Betacoronavirus 1 can cause vomiting and wasting disease (VWD) in suckling pigs, can frequently be found in the brain stem and ganglions of the GI tract of infected pigs, and this distribution of BCoV-1 can explain the typical GI clinical signs. ¹ Betacoronavirus 1, however, was not detected in the GI tract of any PFTS-SICK pig, nor in the brain stem (medulla oblongata) of PFTS-SICK pigs that were BCoV-1–positive in tonsil. Betacoronavirus 1 is found in tonsil of acutely infected pigs. ¹⁶ In the current study, however, the PFTS-SICK pigs were chronically affected at the time of necropsy. Thus, the presence of BCoV-1 in tonsil only and the absence of histological changes in the tonsil fail to explain clinical signs in PFTS-SICK pigs. Although the data from the current investigation does not definitely rule out BCoV-1 as the cause of PFTS, evidence for its causal role is insufficient in the authors’ opinion.

Attaching and effacing E. coli associated with superficial colitis was observed histologically in both PFTS-SICK and PFTS-HLTHY pigs, and PCR was employed to confirm the presence of AEEC DNA in affected colon. Surprisingly, AEEC DNA was detected in some pigs in all 3 groups, and group differences were not statistically significant. It has been reported that AEEC only causes mild disease in pigs and is usually associated with infection by other pathogens.^10,11 It is possible that AEEC-associated colitis is a background lesion on this farm with no clinical significance. Alternatively, the underlying colitis associated with AEEC and/or other unidentified etiology could predispose pigs to PFTS.

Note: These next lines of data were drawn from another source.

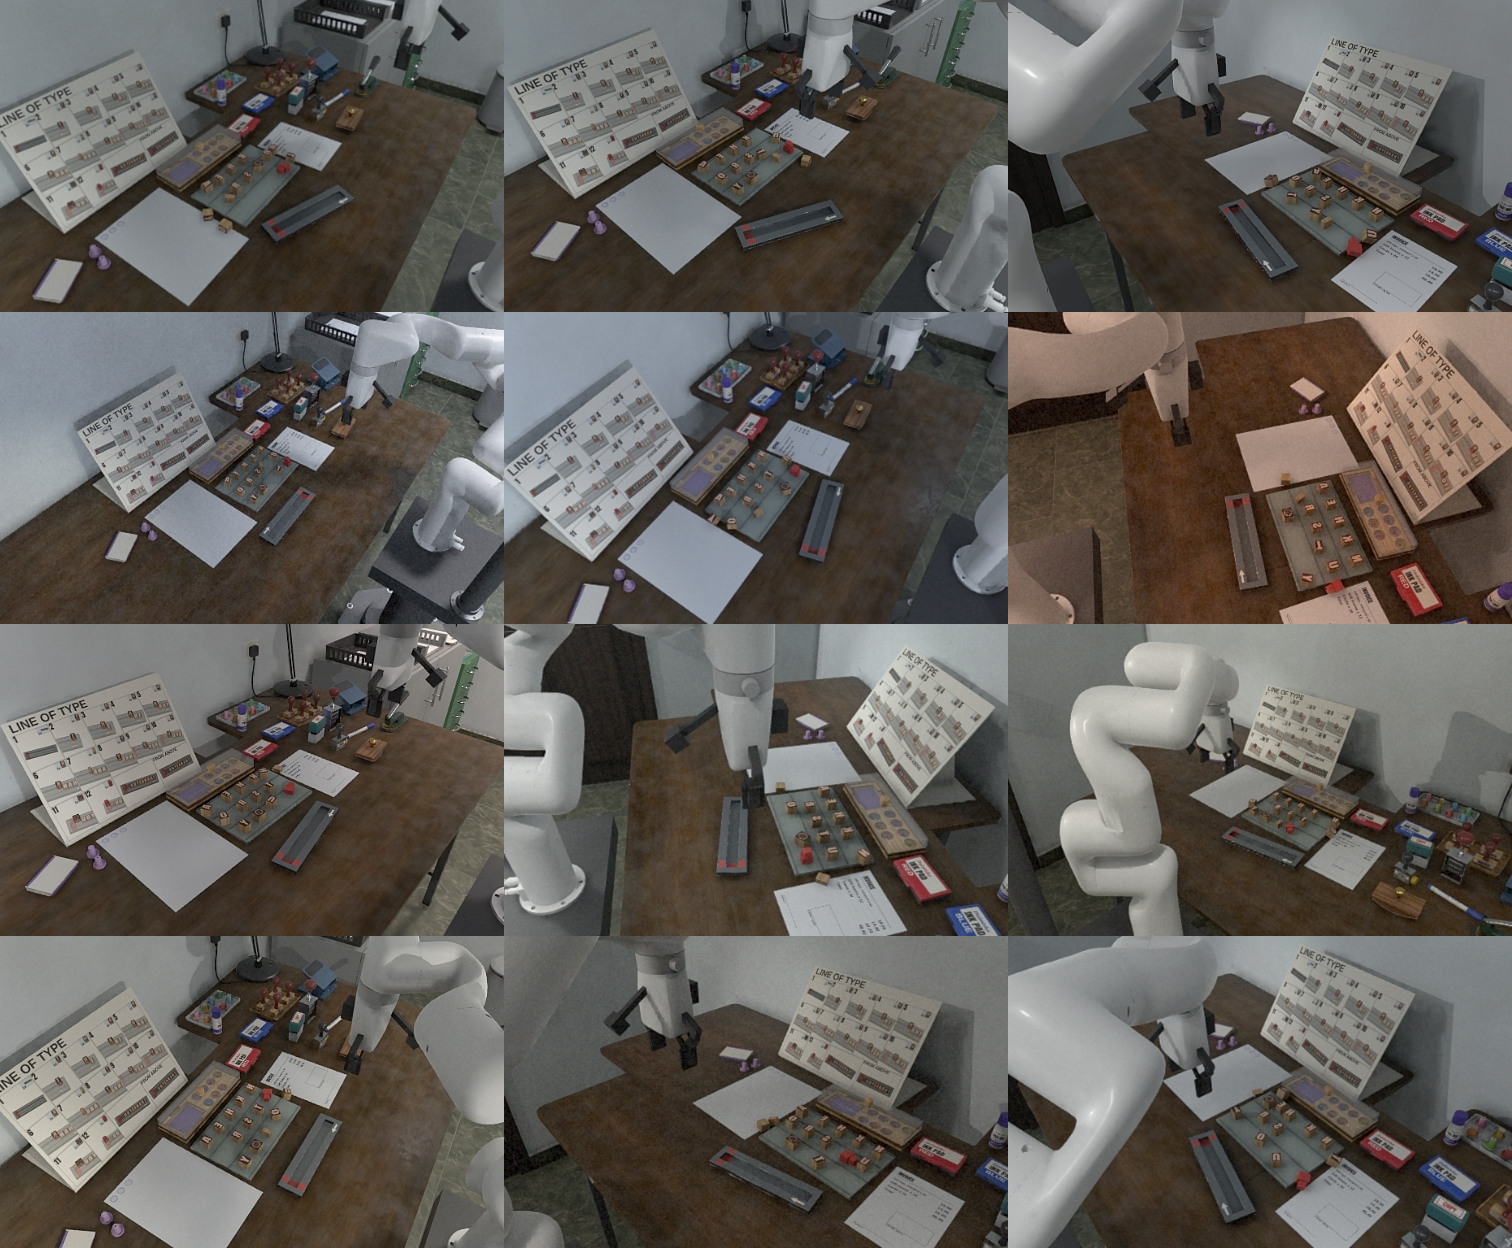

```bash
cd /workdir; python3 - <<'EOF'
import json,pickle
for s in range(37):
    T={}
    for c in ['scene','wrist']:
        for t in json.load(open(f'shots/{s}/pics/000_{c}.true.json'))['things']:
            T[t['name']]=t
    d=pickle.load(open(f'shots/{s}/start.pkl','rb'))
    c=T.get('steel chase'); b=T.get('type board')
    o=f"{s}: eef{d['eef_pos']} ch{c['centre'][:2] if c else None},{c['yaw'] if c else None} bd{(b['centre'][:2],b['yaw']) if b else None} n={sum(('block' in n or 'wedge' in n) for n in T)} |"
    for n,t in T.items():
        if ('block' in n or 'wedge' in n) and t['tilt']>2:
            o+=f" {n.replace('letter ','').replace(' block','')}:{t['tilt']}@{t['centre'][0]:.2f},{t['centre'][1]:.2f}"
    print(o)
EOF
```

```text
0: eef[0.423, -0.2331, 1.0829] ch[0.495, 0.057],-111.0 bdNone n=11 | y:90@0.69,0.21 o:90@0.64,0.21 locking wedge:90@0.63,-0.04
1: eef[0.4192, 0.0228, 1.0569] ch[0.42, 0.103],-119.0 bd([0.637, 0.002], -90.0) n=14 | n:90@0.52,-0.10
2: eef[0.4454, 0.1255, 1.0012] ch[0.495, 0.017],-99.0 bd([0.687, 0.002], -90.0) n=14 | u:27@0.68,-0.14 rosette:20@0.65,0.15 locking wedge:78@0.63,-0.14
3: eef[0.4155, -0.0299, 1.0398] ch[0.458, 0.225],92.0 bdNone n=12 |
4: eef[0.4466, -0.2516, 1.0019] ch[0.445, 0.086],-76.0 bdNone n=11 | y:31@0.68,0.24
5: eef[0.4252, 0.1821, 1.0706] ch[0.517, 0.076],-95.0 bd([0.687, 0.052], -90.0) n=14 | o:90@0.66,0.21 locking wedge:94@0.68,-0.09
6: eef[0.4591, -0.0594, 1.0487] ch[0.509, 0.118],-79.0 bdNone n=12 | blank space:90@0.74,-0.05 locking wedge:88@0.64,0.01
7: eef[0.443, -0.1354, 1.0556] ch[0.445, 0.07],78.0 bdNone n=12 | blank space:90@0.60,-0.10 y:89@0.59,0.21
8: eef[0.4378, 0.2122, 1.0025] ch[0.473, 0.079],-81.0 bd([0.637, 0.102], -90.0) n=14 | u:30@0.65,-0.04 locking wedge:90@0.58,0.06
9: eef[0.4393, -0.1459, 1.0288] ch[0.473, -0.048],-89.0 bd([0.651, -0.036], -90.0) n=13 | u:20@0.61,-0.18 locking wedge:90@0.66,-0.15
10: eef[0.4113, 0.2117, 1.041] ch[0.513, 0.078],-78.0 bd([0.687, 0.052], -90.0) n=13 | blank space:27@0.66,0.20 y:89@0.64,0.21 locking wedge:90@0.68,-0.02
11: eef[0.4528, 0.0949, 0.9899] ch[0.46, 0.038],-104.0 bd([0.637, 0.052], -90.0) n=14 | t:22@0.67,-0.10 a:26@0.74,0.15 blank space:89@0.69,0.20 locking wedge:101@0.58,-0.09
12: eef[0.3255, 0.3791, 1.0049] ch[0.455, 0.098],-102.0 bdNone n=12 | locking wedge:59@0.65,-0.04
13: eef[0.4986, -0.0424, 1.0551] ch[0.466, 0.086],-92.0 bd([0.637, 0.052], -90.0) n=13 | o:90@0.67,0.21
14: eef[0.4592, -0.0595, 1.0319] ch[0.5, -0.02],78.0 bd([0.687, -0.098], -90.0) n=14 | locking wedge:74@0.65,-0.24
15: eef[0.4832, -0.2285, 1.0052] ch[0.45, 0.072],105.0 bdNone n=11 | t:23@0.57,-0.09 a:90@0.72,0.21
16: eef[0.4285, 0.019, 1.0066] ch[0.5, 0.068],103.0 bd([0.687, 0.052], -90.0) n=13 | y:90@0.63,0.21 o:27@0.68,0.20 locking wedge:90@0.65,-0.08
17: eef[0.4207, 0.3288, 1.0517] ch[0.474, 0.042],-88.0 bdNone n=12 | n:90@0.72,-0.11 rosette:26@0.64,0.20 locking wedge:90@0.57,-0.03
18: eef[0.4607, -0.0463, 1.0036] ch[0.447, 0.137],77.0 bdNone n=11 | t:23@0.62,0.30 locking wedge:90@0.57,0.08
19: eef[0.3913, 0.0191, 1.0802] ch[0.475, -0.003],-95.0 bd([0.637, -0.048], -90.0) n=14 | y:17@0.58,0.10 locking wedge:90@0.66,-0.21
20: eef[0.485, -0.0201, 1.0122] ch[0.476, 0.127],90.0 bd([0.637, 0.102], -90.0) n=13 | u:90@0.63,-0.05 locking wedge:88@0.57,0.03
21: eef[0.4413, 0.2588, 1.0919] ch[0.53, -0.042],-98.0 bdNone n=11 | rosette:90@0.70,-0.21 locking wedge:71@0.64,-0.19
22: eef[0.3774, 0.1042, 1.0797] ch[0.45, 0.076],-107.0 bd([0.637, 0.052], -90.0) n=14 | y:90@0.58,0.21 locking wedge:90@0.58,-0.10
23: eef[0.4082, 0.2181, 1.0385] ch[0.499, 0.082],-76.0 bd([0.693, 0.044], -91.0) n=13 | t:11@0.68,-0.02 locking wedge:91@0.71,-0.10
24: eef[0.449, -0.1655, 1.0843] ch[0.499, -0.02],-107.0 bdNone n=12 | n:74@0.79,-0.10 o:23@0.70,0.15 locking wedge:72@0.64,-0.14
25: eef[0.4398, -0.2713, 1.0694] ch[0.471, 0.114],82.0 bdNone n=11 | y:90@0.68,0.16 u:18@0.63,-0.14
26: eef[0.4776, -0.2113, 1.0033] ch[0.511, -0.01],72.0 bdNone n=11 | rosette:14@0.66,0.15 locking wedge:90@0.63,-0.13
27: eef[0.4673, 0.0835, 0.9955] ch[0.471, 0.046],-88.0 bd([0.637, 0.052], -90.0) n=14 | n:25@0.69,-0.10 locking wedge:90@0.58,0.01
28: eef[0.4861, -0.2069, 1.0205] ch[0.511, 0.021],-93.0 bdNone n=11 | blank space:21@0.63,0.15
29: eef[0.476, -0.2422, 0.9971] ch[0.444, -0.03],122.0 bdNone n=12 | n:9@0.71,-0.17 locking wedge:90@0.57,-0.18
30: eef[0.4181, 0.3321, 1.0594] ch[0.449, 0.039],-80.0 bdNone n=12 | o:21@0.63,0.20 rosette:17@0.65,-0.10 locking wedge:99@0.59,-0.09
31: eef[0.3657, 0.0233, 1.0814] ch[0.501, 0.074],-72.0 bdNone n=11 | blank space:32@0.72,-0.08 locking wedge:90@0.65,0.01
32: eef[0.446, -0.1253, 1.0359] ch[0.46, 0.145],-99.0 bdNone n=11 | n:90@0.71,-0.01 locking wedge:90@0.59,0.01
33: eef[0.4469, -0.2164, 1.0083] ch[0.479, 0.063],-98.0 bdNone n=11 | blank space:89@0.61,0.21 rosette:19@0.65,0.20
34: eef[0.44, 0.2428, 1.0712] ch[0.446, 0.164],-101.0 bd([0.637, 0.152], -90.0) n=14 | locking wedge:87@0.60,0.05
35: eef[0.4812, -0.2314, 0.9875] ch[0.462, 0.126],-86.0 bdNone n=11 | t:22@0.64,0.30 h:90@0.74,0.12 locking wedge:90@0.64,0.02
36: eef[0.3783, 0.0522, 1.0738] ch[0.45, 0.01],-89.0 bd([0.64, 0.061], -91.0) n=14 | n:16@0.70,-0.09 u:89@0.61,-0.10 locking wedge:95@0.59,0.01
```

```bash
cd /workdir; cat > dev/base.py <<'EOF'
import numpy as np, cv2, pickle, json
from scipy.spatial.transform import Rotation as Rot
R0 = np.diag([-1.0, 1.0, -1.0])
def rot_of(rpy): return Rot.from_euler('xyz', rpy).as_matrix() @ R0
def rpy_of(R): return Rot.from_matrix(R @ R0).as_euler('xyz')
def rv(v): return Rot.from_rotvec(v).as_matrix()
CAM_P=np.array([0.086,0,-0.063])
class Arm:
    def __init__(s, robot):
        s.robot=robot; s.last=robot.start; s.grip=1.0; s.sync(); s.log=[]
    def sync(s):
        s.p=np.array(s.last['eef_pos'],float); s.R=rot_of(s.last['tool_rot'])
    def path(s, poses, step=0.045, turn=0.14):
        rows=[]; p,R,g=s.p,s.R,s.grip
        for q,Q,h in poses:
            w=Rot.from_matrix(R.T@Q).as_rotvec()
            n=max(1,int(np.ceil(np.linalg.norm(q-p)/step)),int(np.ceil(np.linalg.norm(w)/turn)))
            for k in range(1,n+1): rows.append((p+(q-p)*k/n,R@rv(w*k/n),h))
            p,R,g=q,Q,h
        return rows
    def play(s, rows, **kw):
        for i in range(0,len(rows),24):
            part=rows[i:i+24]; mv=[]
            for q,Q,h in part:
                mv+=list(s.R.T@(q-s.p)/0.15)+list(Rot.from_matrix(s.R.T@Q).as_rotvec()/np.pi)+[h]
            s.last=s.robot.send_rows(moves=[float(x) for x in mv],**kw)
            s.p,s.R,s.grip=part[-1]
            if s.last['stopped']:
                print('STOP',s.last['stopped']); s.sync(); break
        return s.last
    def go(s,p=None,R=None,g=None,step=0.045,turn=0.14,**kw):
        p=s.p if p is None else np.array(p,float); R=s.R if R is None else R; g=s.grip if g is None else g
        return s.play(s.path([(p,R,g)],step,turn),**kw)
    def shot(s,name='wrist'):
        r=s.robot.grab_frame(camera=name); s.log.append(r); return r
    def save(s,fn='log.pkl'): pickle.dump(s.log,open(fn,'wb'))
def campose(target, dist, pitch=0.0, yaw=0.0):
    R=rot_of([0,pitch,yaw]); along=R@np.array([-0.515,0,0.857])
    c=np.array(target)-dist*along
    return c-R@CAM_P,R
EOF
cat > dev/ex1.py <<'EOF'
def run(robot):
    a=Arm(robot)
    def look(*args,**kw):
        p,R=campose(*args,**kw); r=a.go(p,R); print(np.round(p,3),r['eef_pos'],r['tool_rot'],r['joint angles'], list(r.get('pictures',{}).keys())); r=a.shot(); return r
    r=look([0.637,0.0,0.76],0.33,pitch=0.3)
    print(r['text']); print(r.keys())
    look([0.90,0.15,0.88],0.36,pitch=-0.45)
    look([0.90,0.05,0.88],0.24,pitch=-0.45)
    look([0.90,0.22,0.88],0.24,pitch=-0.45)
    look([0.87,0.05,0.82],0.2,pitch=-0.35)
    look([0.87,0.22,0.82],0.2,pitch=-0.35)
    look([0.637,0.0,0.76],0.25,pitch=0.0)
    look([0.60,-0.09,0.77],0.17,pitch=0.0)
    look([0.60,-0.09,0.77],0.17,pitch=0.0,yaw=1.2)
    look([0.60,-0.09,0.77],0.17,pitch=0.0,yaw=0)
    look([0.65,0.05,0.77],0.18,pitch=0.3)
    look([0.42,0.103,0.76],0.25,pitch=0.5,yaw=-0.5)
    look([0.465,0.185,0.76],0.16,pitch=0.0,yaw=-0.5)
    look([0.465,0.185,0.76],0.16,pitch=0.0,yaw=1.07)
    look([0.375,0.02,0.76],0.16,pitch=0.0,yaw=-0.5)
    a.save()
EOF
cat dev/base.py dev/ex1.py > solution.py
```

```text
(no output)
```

Detection of PECV in all groups of pigs is consistent with the current understanding of the epidemiology and pathogenesis of PECV infection in swine. ²⁰ Porcine enteric calicivirus only causes diarrhea and small intestinal villous atrophy in gnotobiotic piglets following experimental infections ⁵ and is not associated with diarrhea in naturally exposed piglets. ⁶ Accordingly, the role of PECV in PFTS is not determined but unlikely in the authors’ opinion.

Although coccidia oocysts (eggs) were identified in all groups, it was not possible to identify the genus and species by morphology. One Isospora spp. (I. suis) and several Eimeria spp. can infect pigs, but only I. suis can cause prominent disease. Isospora suis typically causes diarrhea and low mortality in 1–3-week-old pigs, ¹⁴ which does not match the clinical presentation of PFTS. Older pigs are more resistant to I. suis, ²² and the PFTS-SICK pigs were at the edge of the susceptible age. However, the histological presence of coccidia in the PFTS-SICK pigs was clearly associated with enteritis in some cases. Thus, further investigation is needed to determine the species and to determine whether the PFTS-SICK pigs were infected with a highly pathogenic strain or dose of coccidia. Moreover, it is necessary to determine whether I. suis/coccidia is a primary or secondary (i.e., sick pigs are more susceptible to the infection) pathogen.

Suid herpesvirus 2 is highly prevalent in suckling and nursery pigs and is not always associated with detrimental clinical signs. ⁷ The present study further confirmed the high prevalence of SuHV-2, as nearly all the pigs, regardless of group, were infected with SuHV-2. Sneezing is the usual manifestation of SuHV-2 infection, and mortality is usually low. ¹⁴ Rarely, systemic infection by the virus can cause death. ¹⁷ However, SuHV-2 inclusion bodies were not observed in organs outside the nasal cavity in any PFTS-SICK pigs. Thus, the role of SuHV-2 in the pathogenesis of PFTS is not clear but unlikely in the authors’ opinion.

In conclusion, the most frequently observed lesions in PFTS-affected pigs were superficial lymphocytic fundic gastritis, atrophic enteritis, superficial colitis, lymphocytic and neutrophilic rhinitis, nonsuppurative meningoencephalitis, and thymic atrophy. Although several pathogens were identified in PFTS-affected pigs, the current diagnostic investigation was not successful in identifying the definite cause of PFTS. There is a lack of compelling evidence to support the causal roles of the following pathogens in PFTS: PRRSV, PCV-2, FLUAV, ACoV-1, RV-A, SuHV-2, PECV, BCoV-1, C. perfringens, pathogenic E. coli, B. hyodysenteriae, B. pilosicoli, Bordetella spp., Streptococcus spp., H. parasuis, P. multocida, and coccidia.